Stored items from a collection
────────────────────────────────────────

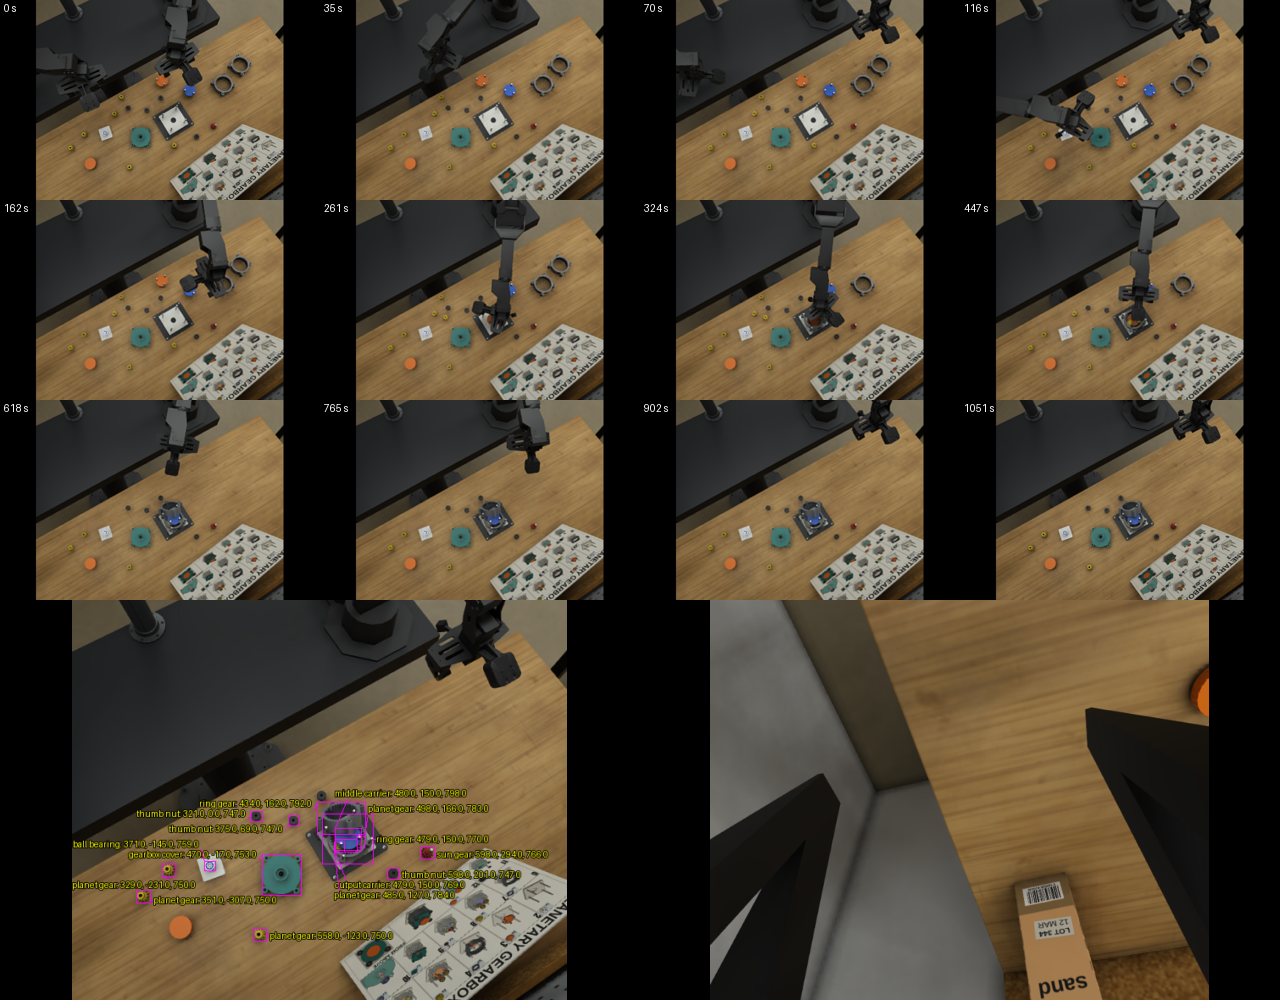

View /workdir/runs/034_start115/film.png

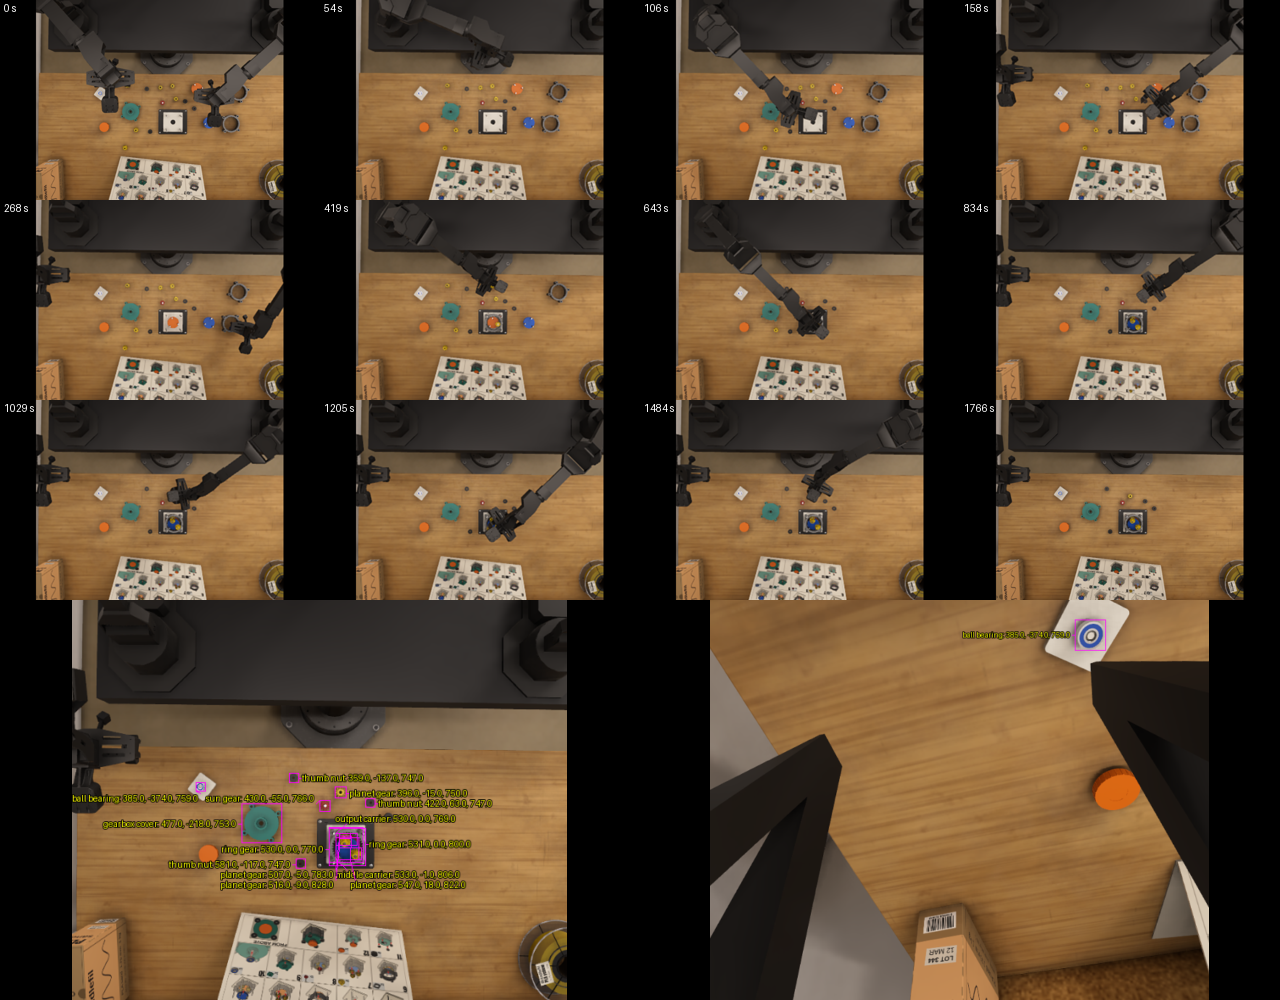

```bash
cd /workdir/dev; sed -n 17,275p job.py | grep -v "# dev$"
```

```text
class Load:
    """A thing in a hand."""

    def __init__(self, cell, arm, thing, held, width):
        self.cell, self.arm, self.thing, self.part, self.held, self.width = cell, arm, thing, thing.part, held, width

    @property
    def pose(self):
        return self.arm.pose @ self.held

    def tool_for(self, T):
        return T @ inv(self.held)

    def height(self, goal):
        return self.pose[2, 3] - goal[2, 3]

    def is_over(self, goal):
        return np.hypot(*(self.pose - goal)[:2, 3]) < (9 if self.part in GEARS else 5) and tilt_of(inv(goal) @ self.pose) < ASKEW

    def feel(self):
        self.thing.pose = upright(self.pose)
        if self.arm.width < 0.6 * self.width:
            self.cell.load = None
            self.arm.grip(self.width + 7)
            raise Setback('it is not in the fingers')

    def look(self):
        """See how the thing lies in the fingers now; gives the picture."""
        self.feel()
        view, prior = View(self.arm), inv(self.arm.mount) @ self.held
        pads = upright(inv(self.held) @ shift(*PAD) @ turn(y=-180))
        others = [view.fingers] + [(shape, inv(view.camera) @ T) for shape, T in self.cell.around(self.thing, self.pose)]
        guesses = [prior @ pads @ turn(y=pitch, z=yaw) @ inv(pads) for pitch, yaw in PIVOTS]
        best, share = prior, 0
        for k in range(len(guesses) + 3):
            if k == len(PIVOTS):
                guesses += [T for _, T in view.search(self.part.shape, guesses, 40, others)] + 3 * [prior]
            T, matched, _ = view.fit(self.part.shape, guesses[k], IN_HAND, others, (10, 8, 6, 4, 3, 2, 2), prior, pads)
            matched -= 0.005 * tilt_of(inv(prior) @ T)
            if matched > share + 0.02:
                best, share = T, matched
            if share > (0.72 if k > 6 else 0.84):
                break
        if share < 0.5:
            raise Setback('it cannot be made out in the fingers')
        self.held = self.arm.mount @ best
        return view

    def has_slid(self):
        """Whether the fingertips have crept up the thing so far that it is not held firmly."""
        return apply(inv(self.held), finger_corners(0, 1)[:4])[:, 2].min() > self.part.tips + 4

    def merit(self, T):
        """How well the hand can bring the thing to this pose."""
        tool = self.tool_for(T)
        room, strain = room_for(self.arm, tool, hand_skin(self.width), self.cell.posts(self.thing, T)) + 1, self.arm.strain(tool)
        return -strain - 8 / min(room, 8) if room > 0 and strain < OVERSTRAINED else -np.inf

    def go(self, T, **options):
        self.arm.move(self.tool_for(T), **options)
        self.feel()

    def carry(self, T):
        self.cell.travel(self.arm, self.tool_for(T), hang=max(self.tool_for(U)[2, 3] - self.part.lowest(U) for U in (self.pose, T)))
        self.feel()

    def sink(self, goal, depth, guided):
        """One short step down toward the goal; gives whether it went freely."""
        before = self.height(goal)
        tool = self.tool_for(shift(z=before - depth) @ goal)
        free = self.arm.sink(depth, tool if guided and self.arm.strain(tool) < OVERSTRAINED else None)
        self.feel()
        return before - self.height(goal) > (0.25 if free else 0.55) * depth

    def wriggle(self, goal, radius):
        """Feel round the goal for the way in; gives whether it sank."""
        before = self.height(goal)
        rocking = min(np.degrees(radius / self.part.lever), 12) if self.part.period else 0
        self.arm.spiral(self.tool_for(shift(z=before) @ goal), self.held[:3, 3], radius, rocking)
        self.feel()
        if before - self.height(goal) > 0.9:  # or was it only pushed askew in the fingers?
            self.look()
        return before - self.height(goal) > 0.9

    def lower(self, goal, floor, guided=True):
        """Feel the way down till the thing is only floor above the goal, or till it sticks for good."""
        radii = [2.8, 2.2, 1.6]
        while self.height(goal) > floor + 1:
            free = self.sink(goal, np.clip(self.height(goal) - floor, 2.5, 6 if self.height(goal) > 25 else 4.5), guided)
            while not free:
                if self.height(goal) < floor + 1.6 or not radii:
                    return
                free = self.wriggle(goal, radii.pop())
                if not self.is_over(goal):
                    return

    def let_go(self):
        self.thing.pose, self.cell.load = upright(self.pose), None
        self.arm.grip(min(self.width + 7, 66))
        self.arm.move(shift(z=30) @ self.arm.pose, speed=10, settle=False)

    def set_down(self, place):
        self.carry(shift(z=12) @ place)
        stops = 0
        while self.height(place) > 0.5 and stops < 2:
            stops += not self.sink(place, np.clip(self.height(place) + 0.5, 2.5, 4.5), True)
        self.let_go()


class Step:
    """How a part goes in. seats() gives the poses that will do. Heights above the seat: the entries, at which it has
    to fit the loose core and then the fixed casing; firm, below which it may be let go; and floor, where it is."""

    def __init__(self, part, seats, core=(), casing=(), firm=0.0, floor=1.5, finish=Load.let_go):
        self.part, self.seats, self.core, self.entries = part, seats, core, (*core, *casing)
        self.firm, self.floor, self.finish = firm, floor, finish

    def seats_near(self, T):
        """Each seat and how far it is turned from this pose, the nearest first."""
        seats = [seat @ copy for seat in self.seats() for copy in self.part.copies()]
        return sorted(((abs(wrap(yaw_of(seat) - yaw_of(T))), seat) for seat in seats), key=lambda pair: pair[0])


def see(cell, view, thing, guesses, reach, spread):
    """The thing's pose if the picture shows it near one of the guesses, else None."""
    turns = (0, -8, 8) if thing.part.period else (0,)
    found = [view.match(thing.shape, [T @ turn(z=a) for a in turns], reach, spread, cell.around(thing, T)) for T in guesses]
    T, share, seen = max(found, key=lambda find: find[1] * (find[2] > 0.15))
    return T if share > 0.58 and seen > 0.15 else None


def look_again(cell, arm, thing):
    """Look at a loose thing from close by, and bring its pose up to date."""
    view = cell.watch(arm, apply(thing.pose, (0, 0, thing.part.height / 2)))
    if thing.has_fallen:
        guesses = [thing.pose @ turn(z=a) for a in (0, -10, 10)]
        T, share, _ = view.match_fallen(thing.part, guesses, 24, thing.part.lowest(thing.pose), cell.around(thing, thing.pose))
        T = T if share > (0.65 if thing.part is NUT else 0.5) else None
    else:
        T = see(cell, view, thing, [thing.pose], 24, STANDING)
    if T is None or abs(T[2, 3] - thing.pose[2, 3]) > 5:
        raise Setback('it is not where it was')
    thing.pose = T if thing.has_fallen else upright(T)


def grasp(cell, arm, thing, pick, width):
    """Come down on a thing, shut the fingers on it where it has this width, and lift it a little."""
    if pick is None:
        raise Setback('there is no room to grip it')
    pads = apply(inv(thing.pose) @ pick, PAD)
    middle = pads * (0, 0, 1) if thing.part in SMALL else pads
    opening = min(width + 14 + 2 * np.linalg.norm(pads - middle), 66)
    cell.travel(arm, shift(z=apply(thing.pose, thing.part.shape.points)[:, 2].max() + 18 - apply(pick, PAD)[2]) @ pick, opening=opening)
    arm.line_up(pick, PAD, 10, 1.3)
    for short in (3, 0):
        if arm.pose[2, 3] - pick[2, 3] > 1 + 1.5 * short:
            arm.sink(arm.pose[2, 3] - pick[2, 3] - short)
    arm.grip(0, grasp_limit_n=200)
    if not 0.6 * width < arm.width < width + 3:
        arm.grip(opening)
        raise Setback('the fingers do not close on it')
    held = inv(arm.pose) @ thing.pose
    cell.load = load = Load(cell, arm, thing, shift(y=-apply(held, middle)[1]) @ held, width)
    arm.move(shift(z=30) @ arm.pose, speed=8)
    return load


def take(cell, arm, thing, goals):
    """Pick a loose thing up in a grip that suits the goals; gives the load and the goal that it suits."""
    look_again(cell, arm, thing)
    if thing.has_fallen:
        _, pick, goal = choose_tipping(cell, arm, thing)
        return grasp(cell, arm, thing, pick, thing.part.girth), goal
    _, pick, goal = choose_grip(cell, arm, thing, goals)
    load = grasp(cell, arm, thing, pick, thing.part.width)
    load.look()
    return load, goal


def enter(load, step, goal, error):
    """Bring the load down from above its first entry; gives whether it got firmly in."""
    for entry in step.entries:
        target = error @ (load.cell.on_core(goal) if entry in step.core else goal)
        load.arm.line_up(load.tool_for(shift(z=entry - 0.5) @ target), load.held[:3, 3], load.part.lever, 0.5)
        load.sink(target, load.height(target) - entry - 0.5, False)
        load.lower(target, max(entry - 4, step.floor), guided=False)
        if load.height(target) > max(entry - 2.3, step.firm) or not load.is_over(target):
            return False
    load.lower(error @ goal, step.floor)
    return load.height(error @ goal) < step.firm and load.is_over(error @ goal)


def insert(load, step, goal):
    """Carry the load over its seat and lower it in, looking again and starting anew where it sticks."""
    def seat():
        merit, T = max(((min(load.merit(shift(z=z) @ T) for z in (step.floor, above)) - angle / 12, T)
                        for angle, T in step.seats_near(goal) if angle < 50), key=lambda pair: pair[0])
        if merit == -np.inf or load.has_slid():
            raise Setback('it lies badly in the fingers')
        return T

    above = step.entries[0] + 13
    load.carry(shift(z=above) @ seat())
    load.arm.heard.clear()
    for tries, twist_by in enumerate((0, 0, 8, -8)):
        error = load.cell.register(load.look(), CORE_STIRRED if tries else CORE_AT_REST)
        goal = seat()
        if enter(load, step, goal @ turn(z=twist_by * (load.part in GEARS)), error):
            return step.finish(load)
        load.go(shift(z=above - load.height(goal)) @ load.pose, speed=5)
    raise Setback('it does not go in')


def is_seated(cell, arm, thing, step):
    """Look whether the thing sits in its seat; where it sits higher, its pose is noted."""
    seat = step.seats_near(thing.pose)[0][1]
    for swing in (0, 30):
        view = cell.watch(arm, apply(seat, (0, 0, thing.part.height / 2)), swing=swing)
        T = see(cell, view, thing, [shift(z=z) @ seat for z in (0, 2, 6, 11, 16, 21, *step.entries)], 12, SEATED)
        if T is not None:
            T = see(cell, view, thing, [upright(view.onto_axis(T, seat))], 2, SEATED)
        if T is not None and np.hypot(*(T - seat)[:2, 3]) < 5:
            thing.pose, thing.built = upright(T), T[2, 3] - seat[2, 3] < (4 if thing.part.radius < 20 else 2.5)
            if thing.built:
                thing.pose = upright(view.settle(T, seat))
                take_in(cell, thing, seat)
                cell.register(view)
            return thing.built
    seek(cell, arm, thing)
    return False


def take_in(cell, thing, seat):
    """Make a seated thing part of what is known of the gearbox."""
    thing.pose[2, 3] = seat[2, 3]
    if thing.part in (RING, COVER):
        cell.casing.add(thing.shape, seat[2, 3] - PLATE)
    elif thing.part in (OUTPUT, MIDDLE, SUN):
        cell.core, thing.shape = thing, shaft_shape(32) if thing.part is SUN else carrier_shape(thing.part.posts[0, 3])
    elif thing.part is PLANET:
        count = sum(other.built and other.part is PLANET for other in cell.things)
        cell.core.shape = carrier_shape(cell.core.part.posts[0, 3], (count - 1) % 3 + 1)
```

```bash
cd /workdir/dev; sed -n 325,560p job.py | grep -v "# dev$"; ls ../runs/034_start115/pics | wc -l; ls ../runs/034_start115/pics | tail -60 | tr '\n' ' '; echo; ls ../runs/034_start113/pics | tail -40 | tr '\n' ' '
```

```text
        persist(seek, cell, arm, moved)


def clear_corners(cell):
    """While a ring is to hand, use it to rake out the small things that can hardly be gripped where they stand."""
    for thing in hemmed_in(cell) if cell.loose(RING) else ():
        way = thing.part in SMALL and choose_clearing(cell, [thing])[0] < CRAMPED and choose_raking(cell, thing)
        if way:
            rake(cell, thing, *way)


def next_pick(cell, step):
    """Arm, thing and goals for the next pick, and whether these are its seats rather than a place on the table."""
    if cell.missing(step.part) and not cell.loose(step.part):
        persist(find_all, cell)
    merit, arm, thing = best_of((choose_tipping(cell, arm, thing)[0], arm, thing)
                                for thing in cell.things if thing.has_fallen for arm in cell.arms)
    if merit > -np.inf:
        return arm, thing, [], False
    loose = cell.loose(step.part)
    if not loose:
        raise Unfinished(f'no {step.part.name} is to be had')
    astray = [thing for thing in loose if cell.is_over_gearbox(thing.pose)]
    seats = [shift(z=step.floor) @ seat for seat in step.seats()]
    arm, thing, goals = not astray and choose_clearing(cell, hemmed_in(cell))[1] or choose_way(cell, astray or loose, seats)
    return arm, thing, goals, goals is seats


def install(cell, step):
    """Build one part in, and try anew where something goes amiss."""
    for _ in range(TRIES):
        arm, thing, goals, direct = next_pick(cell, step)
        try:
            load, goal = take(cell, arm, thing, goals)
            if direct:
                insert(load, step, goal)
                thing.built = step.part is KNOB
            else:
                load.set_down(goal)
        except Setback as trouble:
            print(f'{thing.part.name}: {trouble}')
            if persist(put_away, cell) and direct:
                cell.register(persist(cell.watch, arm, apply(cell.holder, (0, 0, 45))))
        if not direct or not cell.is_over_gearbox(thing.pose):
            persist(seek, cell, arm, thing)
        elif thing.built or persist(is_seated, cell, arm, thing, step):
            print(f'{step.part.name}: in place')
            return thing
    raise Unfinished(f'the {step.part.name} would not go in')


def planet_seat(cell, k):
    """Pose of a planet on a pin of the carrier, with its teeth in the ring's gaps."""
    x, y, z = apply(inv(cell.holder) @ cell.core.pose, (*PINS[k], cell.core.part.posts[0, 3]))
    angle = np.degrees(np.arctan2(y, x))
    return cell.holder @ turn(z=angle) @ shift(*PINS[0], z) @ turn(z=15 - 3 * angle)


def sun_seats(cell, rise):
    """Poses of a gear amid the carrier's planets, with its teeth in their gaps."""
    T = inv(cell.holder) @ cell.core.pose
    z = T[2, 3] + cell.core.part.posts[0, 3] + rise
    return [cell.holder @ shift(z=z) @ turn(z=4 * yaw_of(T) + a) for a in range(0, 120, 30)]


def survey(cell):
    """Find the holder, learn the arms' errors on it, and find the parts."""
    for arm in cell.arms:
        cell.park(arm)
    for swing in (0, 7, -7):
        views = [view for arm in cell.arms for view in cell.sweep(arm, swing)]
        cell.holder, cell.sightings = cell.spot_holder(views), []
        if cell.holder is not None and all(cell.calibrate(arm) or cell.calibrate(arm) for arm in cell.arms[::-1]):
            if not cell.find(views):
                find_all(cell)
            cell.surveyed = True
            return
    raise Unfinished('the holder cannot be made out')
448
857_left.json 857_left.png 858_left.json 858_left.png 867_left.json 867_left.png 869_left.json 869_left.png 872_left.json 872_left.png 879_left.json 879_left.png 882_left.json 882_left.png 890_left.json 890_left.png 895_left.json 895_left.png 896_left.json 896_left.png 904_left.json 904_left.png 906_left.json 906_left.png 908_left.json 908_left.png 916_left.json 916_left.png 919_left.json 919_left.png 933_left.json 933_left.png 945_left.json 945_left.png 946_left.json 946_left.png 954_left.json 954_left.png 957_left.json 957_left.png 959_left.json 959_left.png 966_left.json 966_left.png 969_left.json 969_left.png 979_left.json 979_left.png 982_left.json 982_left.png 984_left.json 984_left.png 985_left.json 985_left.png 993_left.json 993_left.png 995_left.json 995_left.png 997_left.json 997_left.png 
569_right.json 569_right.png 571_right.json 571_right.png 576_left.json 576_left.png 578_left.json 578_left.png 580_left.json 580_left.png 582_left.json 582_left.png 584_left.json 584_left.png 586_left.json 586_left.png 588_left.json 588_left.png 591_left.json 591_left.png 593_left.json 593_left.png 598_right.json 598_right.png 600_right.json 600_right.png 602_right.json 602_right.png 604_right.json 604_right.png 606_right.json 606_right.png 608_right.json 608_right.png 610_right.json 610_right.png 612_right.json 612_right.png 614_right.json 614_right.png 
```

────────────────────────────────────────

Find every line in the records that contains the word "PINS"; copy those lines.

    x, y, z = apply(inv(cell.holder) @ cell.core.pose, (*PINS[k], cell.core.part.posts[0, 3]))
    return cell.holder @ turn(z=angle) @ shift(*PINS[0], z) @ turn(z=15 - 3 * angle)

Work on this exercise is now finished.